Research shows that the teen years can be a time of intense emotional, mental and physical change. During this time, they must face new, important decisions about their future in multiple domains, including school, relationships, jobs and living situations. Moreover, impulsive behavior can often be associated with these changes.
If you notice that a child or teen has been acting differently and isn’t speaking to family members, it could be time for them to see a professional for a mental health evaluation. Kids that have experienced significant family issues, such as divorce, separation from loved ones due to military service or incarceration, and abuse may be at an increased risk of suicide.

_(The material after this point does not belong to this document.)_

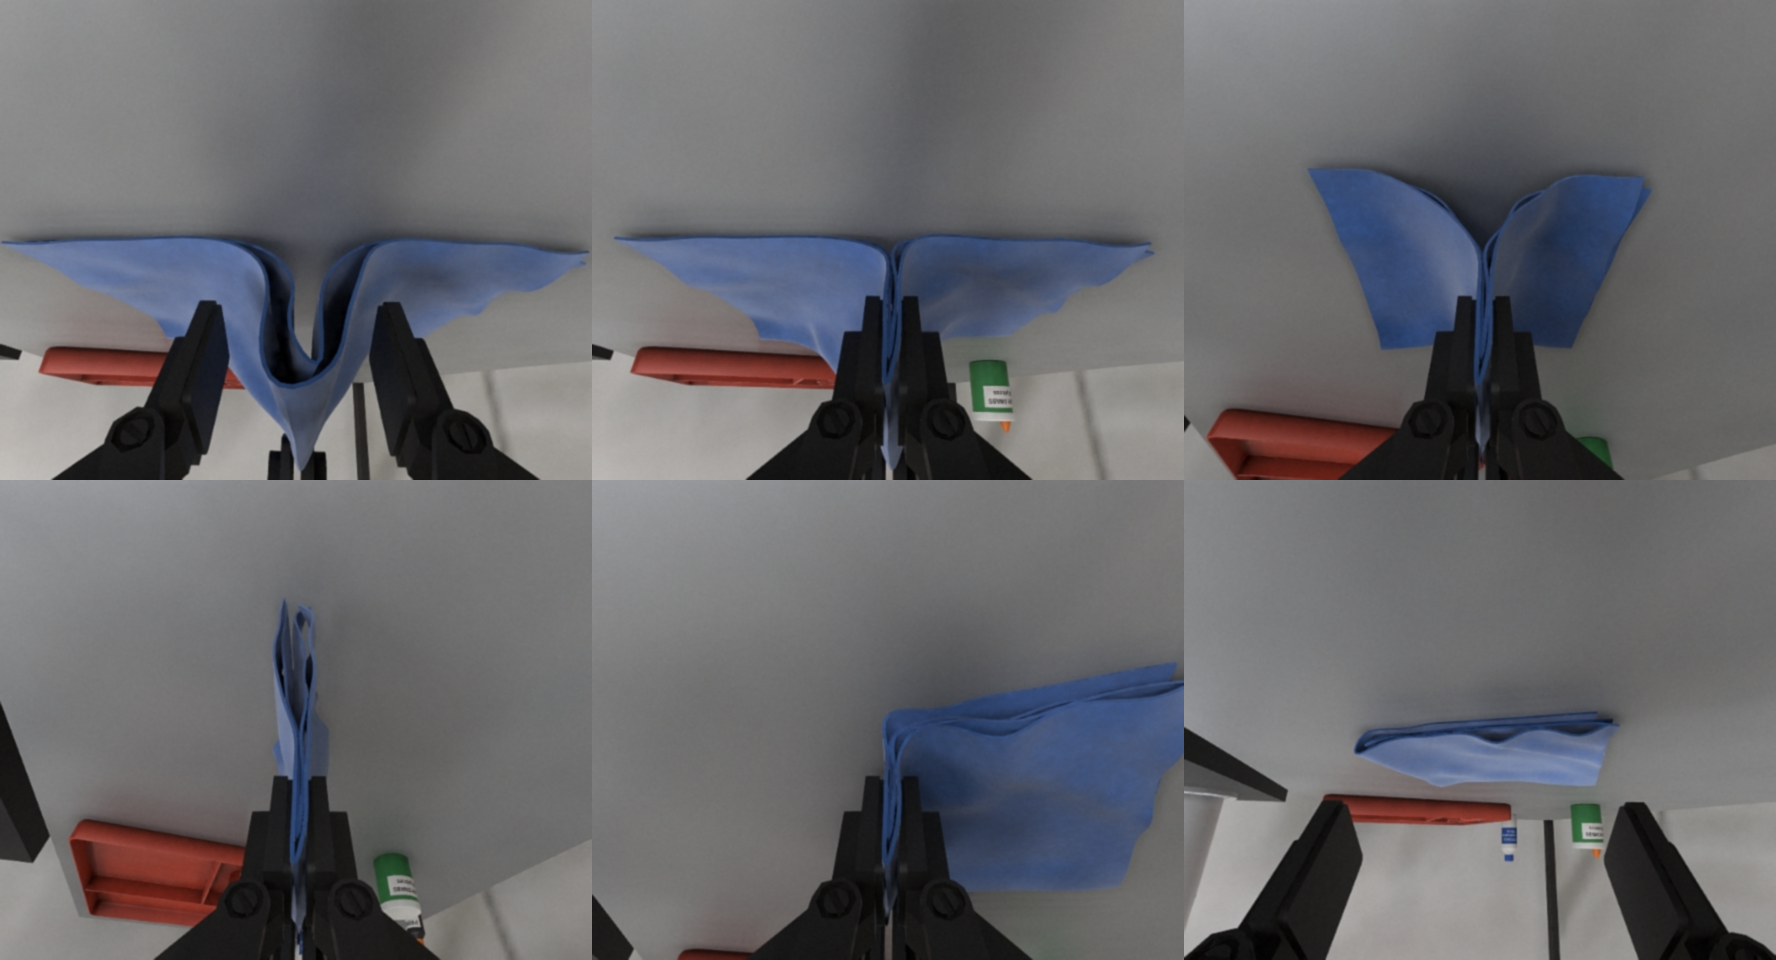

Many youth suicides happen after a conflict or a fight with parents or other close family members. In addition, a lack of family support can contribute to feelings of not being understood and devalued, leading teens to feel trapped in life. Domestic violence and parental substance use problems in families also have a strong impact on suicide among young people.
Adolescence is a time of transitions and changes in several domains, including educational, peer group and living situation. Transitioning to new roles, responsibilities and relationships is complicated for teens.
Be aware of warning signs, like sudden changes in mood or behavior. A teen who is more sad, withdrawn, angry or irritable than usual may be experiencing depression. Look for a change in sleep habits or eating patterns. If a teen becomes more talkative about suicidal thoughts, tell them that you will take them to a mental health professional. Keep this appointment, even if the teen says they’re feeling better and won’t go.